General requirements for all graduate committees — The majority of the members of any graduate committee must be members of the graduate faculty, including the chair of the committee. No more than one person may be a nonmember of the graduate faculty. No family member may serve on the graduate committee of his or her relative. All graduate committees are subject to the approval of the chairperson or designee of the department/division and the dean or designee of the college/school. Once a graduate committee has been officially established, it will not be necessary to alter it if the graduate faculty status of member(s) of the committee is downgraded.

Master’s committees consist of no fewer than three members. It is recommended that at least one member of the committee be from outside the student’s department. Master’s committees of students choosing a thesis option must be chaired by a regular graduate faculty member and the majority of the committee must have regular graduate faculty status. Master’s committees of programs not requiring a thesis generally consist of no fewer than three members, one of whom must be a regular graduate faculty member. No more than one person may be a non-member, and the non-member cannot chair or advise.

Plan of Study

Shortly after entrance into a degree program and usually before nine to 12 hours of graduate coursework have been completed, the student, the advisor, and the committee (if appointed) draw up a plan of study (or prospectus). Depending on the degree sought and the field of study, the plan may also contain an outline of the research problem to be undertaken. In some graduate programs, the student and committee meet at a later date to delineate the research project more formally. The plan of study is subject to approval and becomes a formal agreement between student and program faculty regarding the conditions to be met to complete the degree. Any subsequent changes in the plan of study or prospectus can be made only through mutual agreement because of the binding nature of these documents. Should a disagreement arise at any time, the responsibility for arbitration rests with the dean of the school or college.

Master’s Degree Coursework Requirements

Students in a master’s program must complete a minimum of 24 hours of coursework other than thesis credit. A minimum of 30 total hours is also considered standard.

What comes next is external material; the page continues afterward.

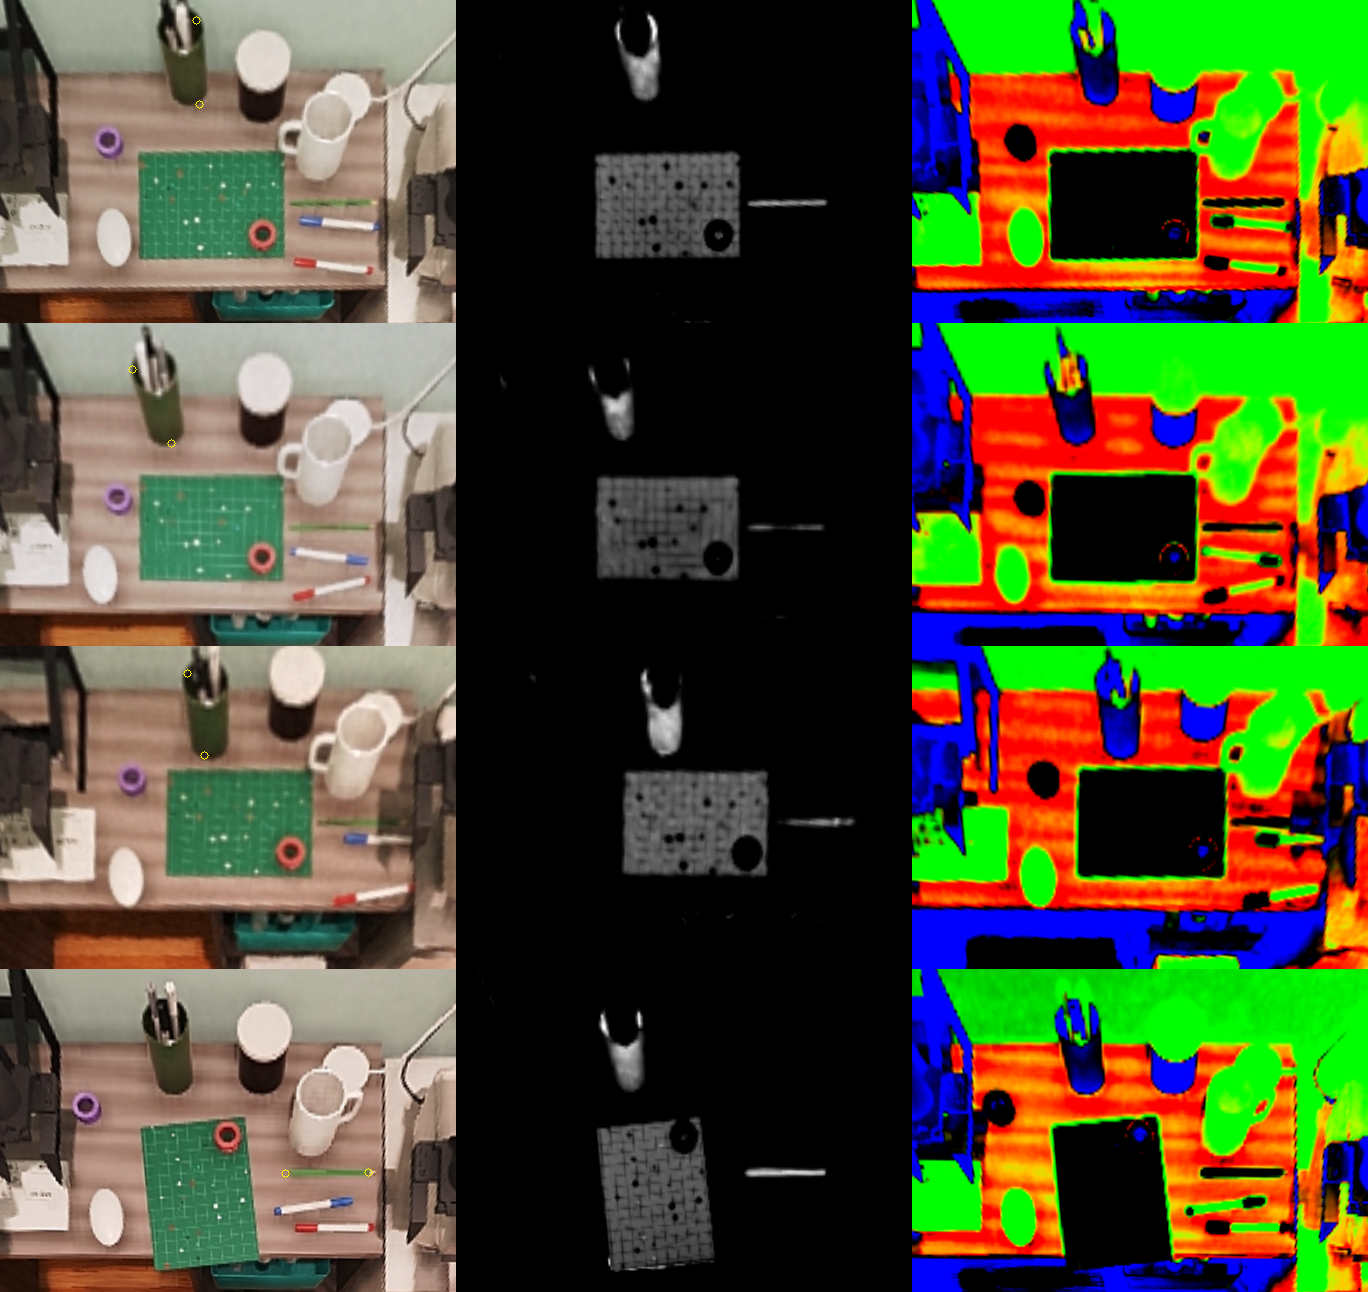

Master’s Degree Time Limit

Graduate work planned with the student’s advisory committee (e.g., plan of study) must be satisfactorily completed within a period of eight years immediately preceding the conferring of the degree. A course taken more than eight years previously must be revalidated if it is to be used towards meeting degree requirements. Revalidation can be accomplished by submitting the following information for approval to the Office of Graduate Education and Life:

  • A letter from the course instructor listing the criteria used to revalidate the course material;
  • A copy of the student’s performance on the student’s revalidation examination; and
  • A letter from the college/school graduate coordinator and/or dean supporting the revalidation.

Thesis Research

Many master’s degrees require the completion of a research project under the direction of the faculty of the University on some topic in the field of the major subject. The thesis must present the results of the master’s degrees candidate’s investigation.

Thesis Defense

In cases where a thesis is a component of the master’s student’s plan of study, the student must present the thesis to the committee for evaluation. After the committee has tentatively approved the student’s written thesis, the final presentation and defense of the thesis can be scheduled. This presentation is not given until the term in which all other requirements for the degree are to be met. The student’s committee chairperson must indicate in advance the time, place, and committee members and receive clearance from the office of the school or college dean before the thesis is presented. Such notifications of thesis presentations must be received at least three weeks before the defense date.

The student cannot be considered as having satisfactorily passed their master’s program if there is more than one unfavorable vote among members of the thesis committee. Results of each defense must be reported to the school or college dean within 24 hours. Re-examination may not be scheduled without approval of the request by the school or college dean. All committee members are to be present for the thesis defense. One committee member (but not the chair) may attend by audio or videoconference, but should be available electronically during the entire time of the defense. If an examination cannot be scheduled at a time convenient to all committee members, the dean or designee may permit another faculty member to substitute for the original committee member, provided that the original committee member was not the chair. There can be no substitute for the chair. Only one substitute is allowed, and the request for a substitute must be made in writing prior to the examination. The request for a substitute should be signed by the committee chair, the student, and both the original faculty member and the substitute faculty member. A substitute faculty member must have the same or higher graduate faculty status as the original faculty member and represent the same academic discipline or specialization.

Thesis Submission

The requirements for a master’s degree include acceptance of the thesis defense and submission of the electronic thesis (as noted below). If there is a substitute faculty member scheduled for the defense, the substitute signs the shuttle sheet; however, the original committee member is to sign printed copies of the thesis if generated. The electronic thesis must be presented to the University not later than the last day of classes of the semester or summer session in which the degree is expected to be granted.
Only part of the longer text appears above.